Home sales stable but underperforming 2012

By Staff | April 15, 2013 | Last updated on April 15, 2013
3 min read

Data from the Canadian Real Estate Association suggests national home sales edged upward in March, though they were well below levels recorded last year.

The number of home sales processed in Canada rose 2.4% on a month-over-month basis last month. Also, stats improved in more than half of all local markets from February to March.

Read: Home sales edge higher

This trend was led by gains in Vancouver, Fraser Valley, Calgary, Toronto, Montreal, Saskatoon, Hamilton-Burlington, and Kitchener-Waterloo.

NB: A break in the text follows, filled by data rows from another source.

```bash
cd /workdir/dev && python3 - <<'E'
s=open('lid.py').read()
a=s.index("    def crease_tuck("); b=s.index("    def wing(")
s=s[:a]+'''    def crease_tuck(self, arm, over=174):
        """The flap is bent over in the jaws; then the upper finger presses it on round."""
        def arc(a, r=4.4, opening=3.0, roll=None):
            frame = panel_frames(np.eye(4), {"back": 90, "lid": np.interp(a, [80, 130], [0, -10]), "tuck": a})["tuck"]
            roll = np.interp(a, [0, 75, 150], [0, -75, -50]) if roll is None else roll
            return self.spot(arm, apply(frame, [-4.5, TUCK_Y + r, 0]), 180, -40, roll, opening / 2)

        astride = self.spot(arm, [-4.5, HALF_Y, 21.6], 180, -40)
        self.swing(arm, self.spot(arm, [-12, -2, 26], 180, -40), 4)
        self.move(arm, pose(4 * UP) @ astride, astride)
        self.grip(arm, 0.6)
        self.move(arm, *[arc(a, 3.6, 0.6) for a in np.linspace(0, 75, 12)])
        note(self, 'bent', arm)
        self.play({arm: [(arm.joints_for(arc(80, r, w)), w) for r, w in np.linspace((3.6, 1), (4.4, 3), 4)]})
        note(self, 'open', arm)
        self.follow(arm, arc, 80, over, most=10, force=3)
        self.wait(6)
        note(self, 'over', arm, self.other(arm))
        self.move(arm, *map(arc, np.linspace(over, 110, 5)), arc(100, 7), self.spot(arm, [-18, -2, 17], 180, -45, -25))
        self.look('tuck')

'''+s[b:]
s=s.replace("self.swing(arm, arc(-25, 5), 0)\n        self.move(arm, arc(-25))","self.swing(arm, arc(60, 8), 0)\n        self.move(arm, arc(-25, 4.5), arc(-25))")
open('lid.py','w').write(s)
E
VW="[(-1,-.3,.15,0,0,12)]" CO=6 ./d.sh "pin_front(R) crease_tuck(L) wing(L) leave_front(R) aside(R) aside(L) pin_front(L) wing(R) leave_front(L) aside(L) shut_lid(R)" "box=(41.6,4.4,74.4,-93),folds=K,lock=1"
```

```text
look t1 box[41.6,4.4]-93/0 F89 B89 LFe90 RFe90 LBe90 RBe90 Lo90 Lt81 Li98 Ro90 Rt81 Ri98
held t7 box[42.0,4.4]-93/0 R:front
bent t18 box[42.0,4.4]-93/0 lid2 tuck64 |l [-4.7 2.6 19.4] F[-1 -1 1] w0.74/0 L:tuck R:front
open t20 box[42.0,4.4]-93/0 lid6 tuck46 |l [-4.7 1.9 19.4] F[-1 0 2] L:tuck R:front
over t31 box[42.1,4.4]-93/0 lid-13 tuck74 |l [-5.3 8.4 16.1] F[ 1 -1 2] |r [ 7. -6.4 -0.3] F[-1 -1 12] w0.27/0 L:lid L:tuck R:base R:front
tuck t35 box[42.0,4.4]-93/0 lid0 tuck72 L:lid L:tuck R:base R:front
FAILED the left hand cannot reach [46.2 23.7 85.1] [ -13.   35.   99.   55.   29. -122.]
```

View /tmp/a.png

“National sales have been fairly stable since last summer,” says CREA president Laura Leyser. “As the spring market picks, [we’ll] see whether the March sales increase marks the beginning of an improving trend.”

In the meantime, she says to remember local market conditions often differ from what’s reported at the national level. This means buyers and sellers have to consult with professionals to gauge how the housing market is shaping up where they’re buying.

March sales were largely constrained by the Easter holiday and by the extra full weekend at the end of the month. This extra weekend causes a “trading day effect” that holds back sales.

That said, seasonal adjustments strip out normal seasonal fluctuations and these trading day effects.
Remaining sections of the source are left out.